Variations of the term "comprising" should be interpreted as
referring to elements, components, or steps in a non-exclusive
manner, so the referenced elements, components, or steps may be
combined with other elements, components, or steps that are not
expressly referenced. Embodiments referenced as "comprising"
certain elements are also contemplated as "consisting essentially
of" and "consisting of" those elements. The term "consisting
essentially of" and "consisting of" should be interpreted in line
with the MPEP and relevant Federal Circuit interpretation. The
transitional phrase "consisting essentially of" limits the scope of
a claim to the specified materials or steps "and those that do not
materially affect the basic and novel characteristic(s)" of the
claimed invention. "Consisting of" is a closed term that excludes
any element, step or ingredient not specified in the claim. For
example, with regard to sequences "consisting of" refers to the
sequence listed in the SEQ ID NO. and does refer to larger
sequences that may contain the SEQ ID as a portion thereof.
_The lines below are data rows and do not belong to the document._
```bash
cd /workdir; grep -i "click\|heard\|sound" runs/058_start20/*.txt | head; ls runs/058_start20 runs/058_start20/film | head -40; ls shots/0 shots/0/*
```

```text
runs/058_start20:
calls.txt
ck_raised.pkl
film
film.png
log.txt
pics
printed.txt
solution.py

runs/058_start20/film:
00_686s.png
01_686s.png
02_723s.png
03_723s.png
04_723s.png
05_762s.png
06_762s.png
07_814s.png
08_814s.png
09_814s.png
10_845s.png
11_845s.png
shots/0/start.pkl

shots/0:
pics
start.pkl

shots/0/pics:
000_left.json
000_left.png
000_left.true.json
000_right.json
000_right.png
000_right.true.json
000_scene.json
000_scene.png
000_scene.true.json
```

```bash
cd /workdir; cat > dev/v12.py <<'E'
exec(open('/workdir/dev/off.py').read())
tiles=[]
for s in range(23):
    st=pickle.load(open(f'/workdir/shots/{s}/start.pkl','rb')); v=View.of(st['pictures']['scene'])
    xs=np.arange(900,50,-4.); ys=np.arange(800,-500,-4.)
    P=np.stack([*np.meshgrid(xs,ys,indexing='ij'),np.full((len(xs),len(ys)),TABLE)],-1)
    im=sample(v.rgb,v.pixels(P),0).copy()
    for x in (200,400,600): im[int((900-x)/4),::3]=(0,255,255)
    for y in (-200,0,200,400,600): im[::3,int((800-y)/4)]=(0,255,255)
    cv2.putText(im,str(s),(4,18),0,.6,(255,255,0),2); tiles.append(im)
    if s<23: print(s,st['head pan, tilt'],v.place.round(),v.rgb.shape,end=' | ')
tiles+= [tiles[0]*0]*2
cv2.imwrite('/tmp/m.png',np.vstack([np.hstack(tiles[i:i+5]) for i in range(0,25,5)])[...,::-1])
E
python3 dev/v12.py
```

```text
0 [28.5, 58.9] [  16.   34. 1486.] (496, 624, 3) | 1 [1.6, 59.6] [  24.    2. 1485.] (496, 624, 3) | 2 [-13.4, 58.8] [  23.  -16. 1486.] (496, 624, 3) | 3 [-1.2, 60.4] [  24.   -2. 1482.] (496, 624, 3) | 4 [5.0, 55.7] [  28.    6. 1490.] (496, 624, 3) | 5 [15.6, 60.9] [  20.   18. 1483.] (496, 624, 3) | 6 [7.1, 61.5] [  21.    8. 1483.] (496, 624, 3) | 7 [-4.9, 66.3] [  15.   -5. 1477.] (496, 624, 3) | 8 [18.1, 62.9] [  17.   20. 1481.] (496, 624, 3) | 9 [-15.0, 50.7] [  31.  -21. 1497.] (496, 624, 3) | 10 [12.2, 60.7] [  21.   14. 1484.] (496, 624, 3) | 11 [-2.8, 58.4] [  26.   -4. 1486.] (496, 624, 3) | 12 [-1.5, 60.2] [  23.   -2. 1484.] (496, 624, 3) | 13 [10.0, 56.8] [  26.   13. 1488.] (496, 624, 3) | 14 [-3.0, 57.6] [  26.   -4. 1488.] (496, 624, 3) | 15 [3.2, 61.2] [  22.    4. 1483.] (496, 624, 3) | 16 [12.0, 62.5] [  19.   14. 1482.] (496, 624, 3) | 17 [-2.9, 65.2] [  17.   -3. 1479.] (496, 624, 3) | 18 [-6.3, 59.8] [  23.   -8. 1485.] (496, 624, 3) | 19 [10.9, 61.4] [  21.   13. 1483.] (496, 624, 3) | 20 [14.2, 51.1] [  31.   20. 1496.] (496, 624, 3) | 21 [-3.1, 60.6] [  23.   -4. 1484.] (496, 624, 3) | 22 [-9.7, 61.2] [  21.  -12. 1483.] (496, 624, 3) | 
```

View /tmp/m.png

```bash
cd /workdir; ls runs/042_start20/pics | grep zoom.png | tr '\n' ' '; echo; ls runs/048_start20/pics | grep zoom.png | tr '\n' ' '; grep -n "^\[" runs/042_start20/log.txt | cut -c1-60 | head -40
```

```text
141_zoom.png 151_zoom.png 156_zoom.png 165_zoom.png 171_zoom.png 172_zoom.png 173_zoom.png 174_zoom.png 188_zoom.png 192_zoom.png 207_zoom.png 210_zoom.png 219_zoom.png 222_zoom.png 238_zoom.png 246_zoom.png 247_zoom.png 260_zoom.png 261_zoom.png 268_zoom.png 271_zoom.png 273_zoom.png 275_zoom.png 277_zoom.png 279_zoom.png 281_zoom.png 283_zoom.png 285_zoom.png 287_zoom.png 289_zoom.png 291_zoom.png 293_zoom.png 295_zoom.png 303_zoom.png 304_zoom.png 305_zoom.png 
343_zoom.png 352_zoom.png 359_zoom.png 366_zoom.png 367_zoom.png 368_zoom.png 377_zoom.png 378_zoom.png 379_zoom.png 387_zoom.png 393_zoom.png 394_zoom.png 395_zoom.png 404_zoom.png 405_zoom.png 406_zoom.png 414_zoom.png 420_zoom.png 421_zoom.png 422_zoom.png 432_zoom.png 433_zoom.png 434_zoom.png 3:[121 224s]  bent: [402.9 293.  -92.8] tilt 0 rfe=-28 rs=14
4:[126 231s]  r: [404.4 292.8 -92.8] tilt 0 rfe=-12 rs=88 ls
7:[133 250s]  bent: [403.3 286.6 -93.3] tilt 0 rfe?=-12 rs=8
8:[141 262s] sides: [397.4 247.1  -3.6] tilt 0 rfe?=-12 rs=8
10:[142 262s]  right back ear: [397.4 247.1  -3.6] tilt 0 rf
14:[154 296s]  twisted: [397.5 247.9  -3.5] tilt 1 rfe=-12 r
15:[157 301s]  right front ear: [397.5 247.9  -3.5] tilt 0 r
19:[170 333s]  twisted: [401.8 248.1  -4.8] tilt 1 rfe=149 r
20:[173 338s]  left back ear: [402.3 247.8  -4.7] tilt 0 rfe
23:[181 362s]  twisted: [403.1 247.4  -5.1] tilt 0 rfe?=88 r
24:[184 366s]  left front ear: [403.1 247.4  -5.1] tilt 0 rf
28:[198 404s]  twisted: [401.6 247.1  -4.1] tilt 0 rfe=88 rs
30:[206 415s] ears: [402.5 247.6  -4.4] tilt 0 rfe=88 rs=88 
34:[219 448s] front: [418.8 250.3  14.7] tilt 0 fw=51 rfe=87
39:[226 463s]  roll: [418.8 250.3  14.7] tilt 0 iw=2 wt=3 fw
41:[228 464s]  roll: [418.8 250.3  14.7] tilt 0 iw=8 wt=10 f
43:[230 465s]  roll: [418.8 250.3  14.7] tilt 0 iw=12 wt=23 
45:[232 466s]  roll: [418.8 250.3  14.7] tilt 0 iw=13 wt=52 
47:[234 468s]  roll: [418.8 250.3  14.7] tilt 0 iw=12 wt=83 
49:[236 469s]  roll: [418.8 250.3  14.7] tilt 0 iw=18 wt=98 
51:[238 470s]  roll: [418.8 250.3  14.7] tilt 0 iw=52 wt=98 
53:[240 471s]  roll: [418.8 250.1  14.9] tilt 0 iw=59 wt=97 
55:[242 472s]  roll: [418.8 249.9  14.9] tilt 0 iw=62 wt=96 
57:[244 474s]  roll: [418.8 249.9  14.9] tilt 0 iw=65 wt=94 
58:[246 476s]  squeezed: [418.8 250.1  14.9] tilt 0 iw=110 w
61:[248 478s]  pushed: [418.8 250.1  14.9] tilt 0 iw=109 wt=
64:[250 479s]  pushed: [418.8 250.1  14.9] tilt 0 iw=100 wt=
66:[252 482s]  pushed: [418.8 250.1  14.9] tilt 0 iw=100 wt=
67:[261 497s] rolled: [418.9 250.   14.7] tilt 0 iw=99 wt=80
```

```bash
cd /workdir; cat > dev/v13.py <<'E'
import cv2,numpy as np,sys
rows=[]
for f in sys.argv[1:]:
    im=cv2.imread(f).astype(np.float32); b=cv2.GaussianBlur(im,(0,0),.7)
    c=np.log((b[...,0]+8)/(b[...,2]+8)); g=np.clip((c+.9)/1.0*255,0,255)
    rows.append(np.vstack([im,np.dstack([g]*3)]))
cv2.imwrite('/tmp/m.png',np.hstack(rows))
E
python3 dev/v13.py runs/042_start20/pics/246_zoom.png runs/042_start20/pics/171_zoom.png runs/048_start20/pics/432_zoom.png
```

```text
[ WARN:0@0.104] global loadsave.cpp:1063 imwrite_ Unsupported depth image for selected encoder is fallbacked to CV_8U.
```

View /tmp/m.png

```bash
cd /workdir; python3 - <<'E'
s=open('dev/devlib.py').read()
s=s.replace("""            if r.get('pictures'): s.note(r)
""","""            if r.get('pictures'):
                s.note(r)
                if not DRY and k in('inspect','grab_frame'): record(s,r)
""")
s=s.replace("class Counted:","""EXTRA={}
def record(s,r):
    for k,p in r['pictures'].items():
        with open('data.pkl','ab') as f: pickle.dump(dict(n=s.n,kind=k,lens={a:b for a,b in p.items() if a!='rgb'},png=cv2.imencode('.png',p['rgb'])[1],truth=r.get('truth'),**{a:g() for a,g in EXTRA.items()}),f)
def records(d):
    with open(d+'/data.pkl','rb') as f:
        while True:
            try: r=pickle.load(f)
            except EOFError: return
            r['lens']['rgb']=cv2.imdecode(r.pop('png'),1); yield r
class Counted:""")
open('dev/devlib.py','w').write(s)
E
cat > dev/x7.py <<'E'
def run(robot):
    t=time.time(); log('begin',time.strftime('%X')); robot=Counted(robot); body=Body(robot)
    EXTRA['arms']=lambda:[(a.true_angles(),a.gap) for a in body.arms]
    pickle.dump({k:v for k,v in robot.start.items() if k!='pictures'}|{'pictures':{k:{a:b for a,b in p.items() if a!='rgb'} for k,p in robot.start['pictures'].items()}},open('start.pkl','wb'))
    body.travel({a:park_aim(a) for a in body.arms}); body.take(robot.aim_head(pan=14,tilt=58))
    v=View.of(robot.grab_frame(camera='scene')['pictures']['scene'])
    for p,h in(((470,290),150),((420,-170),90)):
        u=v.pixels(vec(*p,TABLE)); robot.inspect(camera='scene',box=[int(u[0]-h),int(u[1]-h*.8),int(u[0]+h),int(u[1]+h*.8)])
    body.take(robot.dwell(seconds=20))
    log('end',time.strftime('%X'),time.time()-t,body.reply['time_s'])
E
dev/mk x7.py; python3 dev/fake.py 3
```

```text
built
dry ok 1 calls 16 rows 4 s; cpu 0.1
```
[0049] All publications, patent applications, patents, and other
references mentioned herein are incorporated by reference in their
entirety. In the case of conflict, the present specification,
including definitions, will control.
[0050] Other features and advantages of the invention will be
apparent from the description of the preferred embodiments thereof,
and from the claims. Unless otherwise defined, all technical and
scientific terms used herein have the same meaning as commonly
understood by one of ordinary skill in the art to which this
invention belongs. Although methods and materials similar or
equivalent to those described herein can be used in the practice or
testing of the present invention, suitable methods and materials
are described below. In addition, the materials, methods, and
examples are illustrative only and not intended to be limiting.
EXAMPLES
Example 1
[0051] In the following example, the inventors describe the
generation of their anti-PEG antibody animal model, particularly a
mouse model. By injecting mice with PEG chains of a variety
molecular weights, in both free and nanoparticle form, they have
better defined the conditions in which anti-PEG antibodies are
formed.
Materials and Methods
Animals
[0052] 8 to 12-week-old, male C57BL/6J mice were purchased from
Jackson Labs. All animal protocols were approved by an
Institutional Animal Care and Use Committee (IACUC).
ELISA
[0053] An in-house enzyme-linked immunosorbent assay (ELISA) was
developed to quantify the concentration of anti-PEG IgG in mouse
blood samples. Amine-coated 96-well plates (Life Science) were
incubated with a 4 mM N-hydroxysuccinimide-mPEG 5 kDa, 10 kDa, or
20 kDa (Nanocs) solution for 45 minutes at 37.degree. C. The wells
were washed with PEG Wash Buffer (Life Diagnostics) and blotted
three times. Plates were blocked overnight with 125 ul of PEG
blocking buffer (Life Diagnostics, Inc.) per well and washing was
repeated. Standards of known anti-PEG IgG concentration (0-200
ng/ml) were made by diluting a backbone-specific anti-PEG
monoclonal antibody, clone 1D9-6 (Life Diagnostics, Inc.), in whole
mouse blood. Solutions of unknown and known concentrations were
diluted by half with PEG Blocking Buffer (Life Diagnostics, Inc.).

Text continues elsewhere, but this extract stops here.